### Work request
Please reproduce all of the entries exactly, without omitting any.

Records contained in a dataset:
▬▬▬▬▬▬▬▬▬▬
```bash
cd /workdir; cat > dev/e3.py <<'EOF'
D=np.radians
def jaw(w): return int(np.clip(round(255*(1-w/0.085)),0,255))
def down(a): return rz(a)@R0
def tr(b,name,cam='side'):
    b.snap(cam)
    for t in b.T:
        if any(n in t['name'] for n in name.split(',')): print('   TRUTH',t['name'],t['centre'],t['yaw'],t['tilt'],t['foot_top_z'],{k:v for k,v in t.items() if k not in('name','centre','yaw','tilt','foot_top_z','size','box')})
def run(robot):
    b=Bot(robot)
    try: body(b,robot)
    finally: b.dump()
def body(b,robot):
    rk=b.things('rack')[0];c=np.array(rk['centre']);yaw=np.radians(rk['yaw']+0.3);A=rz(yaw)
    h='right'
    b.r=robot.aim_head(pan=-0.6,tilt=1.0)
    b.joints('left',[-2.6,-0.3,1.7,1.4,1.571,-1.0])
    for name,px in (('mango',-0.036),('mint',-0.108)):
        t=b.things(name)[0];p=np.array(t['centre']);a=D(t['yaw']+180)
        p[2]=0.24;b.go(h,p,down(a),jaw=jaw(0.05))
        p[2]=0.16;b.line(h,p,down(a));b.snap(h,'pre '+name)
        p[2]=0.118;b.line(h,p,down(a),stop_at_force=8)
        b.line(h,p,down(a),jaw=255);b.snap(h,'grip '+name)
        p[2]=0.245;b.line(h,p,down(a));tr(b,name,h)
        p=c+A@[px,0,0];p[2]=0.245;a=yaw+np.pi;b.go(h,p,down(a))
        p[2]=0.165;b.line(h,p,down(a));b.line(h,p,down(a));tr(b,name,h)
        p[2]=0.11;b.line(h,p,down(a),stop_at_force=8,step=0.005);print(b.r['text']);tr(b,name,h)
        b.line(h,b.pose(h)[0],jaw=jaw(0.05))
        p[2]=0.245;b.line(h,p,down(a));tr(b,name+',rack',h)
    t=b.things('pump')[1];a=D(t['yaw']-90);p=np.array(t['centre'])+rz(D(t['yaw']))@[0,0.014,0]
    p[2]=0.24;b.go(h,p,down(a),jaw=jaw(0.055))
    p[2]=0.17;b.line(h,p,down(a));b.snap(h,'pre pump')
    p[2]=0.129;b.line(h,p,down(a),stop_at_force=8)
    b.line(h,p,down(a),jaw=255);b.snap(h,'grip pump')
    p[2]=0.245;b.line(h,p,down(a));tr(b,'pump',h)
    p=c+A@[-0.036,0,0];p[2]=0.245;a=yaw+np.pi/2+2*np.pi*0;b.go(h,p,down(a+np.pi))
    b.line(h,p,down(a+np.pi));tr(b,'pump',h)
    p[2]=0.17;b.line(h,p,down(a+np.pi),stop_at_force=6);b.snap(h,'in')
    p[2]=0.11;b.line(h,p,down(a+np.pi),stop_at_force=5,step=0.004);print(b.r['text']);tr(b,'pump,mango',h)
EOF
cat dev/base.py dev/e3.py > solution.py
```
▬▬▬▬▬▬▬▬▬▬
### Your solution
```bash
cd /workdir; cat > dev/e3.py <<'EOF'
D=np.radians
def jaw(w): return int(np.clip(round(255*(1-w/0.085)),0,255))
def down(a): return rz(a)@R0
def tr(b,name,cam='side'):
    b.snap(cam)
    for t in b.T:
        if any(n in t['name'] for n in name.split(',')): print('   TRUTH',t['name'],t['centre'],t['yaw'],t['tilt'],t['foot_top_z'],{k:v for k,v in t.items() if k not in('name','centre','yaw','tilt','foot_top_z','size','box')})
def run(robot):
    b=Bot(robot)
    try: body(b,robot)
    finally: b.dump()
def body(b,robot):
    rk=b.things('rack')[0];c=np.array(rk['centre']);yaw=np.radians(rk['yaw']+0.3);A=rz(yaw)
    h='right'
    b.r=robot.aim_head(pan=-0.6,tilt=1.0)
    b.joints('left',[-2.6,-0.3,1.7,1.4,1.571,-1.0])
    for name,px in (('mango',-0.036),('mint',-0.108)):
        t=b.things(name)[0];p=np.array(t['centre']);a=D(t['yaw']+180)
        p[2]=0.24;b.go(h,p,down(a),jaw=jaw(0.05))
        p[2]=0.16;b.line(h,p,down(a));b.snap(h,'pre '+name)
        p[2]=0.118;b.line(h,p,down(a),stop_at_force=8)
        b.line(h,p,down(a),jaw=255);b.snap(h,'grip '+name)
        p[2]=0.245;b.line(h,p,down(a));tr(b,name,h)
        p=c+A@[px,0,0];p[2]=0.245;a=yaw+np.pi;b.go(h,p,down(a))
        p[2]=0.165;b.line(h,p,down(a));b.line(h,p,down(a));tr(b,name,h)
        p[2]=0.11;b.line(h,p,down(a),stop_at_force=8,step=0.005);print(b.r['text']);tr(b,name,h)
        b.line(h,b.pose(h)[0],jaw=jaw(0.05))
        p[2]=0.245;b.line(h,p,down(a));tr(b,name+',rack',h)
    t=b.things('pump')[1];a=D(t['yaw']-90);p=np.array(t['centre'])+rz(D(t['yaw']))@[0,0.014,0]
    p[2]=0.24;b.go(h,p,down(a),jaw=jaw(0.055))
    p[2]=0.17;b.line(h,p,down(a));b.snap(h,'pre pump')
    p[2]=0.129;b.line(h,p,down(a),stop_at_force=8)
    b.line(h,p,down(a),jaw=255);b.snap(h,'grip pump')
    p[2]=0.245;b.line(h,p,down(a));tr(b,'pump',h)
    p=c+A@[-0.036,0,0];p[2]=0.245;a=yaw+np.pi/2+2*np.pi*0;b.go(h,p,down(a+np.pi))
    b.line(h,p,down(a+np.pi));tr(b,'pump',h)
    p[2]=0.17;b.line(h,p,down(a+np.pi),stop_at_force=6);b.snap(h,'in')
    p[2]=0.11;b.line(h,p,down(a+np.pi),stop_at_force=5,step=0.004);print(b.r['text']);tr(b,'pump,mango',h)
EOF
cat dev/base.py dev/e3.py > solution.py
```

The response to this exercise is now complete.